I worked with Ric at another Ohio Medical Devices company.  I did design- and believe me, it takes a lot to get these ideas off the ground.  The FDA hurdles amount to a significant amount of money.  Prototyping, testing (hundreds of thousands of cycles per test).... This is not a waste.  

Jumpstartisawaste
Jumpstartisawaste

This company has zero paid employees besides the CEO. The office number is his cell phone. Only Jumpstart would invest in a 10 year old company and call it a startup. How much public money just went to this company?

Jumpstartisawaste
Jumpstartisawaste

Can someone explain why Jumpstart is allowed to invest in this?  It is bad enough that 75% of their funds go to pay for their high salaries and non investment operations.  One would at least hope that the little they do invest goes into the true early stage pre seed companies the state requires them to invest in.

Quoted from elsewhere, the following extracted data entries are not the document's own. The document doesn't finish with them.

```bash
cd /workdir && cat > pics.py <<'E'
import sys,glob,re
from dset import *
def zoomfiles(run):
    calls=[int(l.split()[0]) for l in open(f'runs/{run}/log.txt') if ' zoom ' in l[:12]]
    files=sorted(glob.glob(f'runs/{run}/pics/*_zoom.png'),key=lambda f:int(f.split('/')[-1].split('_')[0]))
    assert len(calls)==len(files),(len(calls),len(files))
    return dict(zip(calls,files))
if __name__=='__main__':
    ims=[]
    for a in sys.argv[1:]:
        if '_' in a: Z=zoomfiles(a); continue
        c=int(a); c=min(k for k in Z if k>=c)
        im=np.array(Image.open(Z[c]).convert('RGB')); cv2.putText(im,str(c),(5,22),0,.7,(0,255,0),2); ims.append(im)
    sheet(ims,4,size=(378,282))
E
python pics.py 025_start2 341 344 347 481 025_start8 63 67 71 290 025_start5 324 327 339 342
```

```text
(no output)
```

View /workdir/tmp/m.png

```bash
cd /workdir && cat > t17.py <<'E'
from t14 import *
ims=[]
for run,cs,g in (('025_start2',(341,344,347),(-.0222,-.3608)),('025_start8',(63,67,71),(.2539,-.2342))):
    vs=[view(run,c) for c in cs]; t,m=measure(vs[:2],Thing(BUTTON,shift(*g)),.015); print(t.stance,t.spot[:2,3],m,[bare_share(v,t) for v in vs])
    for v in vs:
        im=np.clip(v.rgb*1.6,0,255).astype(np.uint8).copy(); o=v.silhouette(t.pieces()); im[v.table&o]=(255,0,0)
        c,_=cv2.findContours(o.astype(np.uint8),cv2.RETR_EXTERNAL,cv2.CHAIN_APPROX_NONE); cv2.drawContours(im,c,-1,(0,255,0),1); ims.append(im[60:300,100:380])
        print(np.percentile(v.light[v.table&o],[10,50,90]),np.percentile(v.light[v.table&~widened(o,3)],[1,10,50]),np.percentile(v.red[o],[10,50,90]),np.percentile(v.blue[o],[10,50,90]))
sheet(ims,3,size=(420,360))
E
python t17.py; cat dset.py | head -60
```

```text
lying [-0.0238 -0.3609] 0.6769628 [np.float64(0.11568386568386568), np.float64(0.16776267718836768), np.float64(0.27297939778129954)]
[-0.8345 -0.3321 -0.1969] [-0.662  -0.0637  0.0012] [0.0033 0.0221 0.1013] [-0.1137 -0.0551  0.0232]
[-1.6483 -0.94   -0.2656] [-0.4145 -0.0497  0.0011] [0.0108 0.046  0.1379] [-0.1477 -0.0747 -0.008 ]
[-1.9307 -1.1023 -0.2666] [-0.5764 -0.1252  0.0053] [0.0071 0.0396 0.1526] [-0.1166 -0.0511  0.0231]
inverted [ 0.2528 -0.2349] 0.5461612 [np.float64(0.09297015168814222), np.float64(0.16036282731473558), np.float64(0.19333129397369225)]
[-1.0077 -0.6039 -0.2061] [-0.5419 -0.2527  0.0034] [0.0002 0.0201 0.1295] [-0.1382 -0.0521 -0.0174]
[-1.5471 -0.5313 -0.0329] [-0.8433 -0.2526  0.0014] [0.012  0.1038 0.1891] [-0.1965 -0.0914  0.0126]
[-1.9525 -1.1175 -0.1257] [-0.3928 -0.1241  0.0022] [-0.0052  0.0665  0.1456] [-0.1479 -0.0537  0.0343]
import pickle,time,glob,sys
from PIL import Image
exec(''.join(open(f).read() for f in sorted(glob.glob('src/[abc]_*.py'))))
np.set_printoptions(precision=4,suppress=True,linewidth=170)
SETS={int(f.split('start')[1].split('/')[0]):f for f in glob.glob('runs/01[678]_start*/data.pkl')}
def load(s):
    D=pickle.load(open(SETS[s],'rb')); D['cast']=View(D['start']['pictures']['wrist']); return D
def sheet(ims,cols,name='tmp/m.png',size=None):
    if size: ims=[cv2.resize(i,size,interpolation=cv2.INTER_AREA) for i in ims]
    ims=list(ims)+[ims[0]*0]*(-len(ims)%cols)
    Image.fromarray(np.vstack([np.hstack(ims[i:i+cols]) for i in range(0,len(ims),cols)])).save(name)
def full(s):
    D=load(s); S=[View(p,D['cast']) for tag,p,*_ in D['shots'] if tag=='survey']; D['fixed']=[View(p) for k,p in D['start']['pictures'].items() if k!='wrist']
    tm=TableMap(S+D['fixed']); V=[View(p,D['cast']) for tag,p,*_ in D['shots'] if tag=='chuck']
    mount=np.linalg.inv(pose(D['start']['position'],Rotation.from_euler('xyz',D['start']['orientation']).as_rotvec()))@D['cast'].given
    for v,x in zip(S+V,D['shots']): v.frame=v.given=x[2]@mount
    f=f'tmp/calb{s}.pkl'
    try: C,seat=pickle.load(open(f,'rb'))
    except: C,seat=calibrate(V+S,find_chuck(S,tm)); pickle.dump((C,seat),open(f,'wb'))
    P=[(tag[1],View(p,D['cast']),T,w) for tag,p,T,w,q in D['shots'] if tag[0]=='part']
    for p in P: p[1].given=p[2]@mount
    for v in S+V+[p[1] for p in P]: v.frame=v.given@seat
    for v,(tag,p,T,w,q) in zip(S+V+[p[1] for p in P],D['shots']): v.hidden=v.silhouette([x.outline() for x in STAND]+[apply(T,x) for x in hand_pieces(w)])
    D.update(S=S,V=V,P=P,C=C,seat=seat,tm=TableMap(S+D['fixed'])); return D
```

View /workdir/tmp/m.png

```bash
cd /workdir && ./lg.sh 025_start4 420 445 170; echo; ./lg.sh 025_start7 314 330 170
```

How is a 10 year old company that has already raised at least $1.1m as of 2011 and is in the middle of a series B $7m raise considered a early stage startup?  Also, will anyone follow up to see if they really employ 4 people in Akron and what the total Ohio payroll is?  It is a little troubling that a 10 year old company only has 2 employees listed on Linkedin and one of them is a full time professor at the U of Louisville.

I wish this company all the best but we need accountability to make sure the public money is going to the type of companies the state requires it to be used for.  When you are a ten year old company that has already raised a $1m+  series A round and are in the middle of a $7m series B round, you are not the pre seed early stage company this money is required to go to.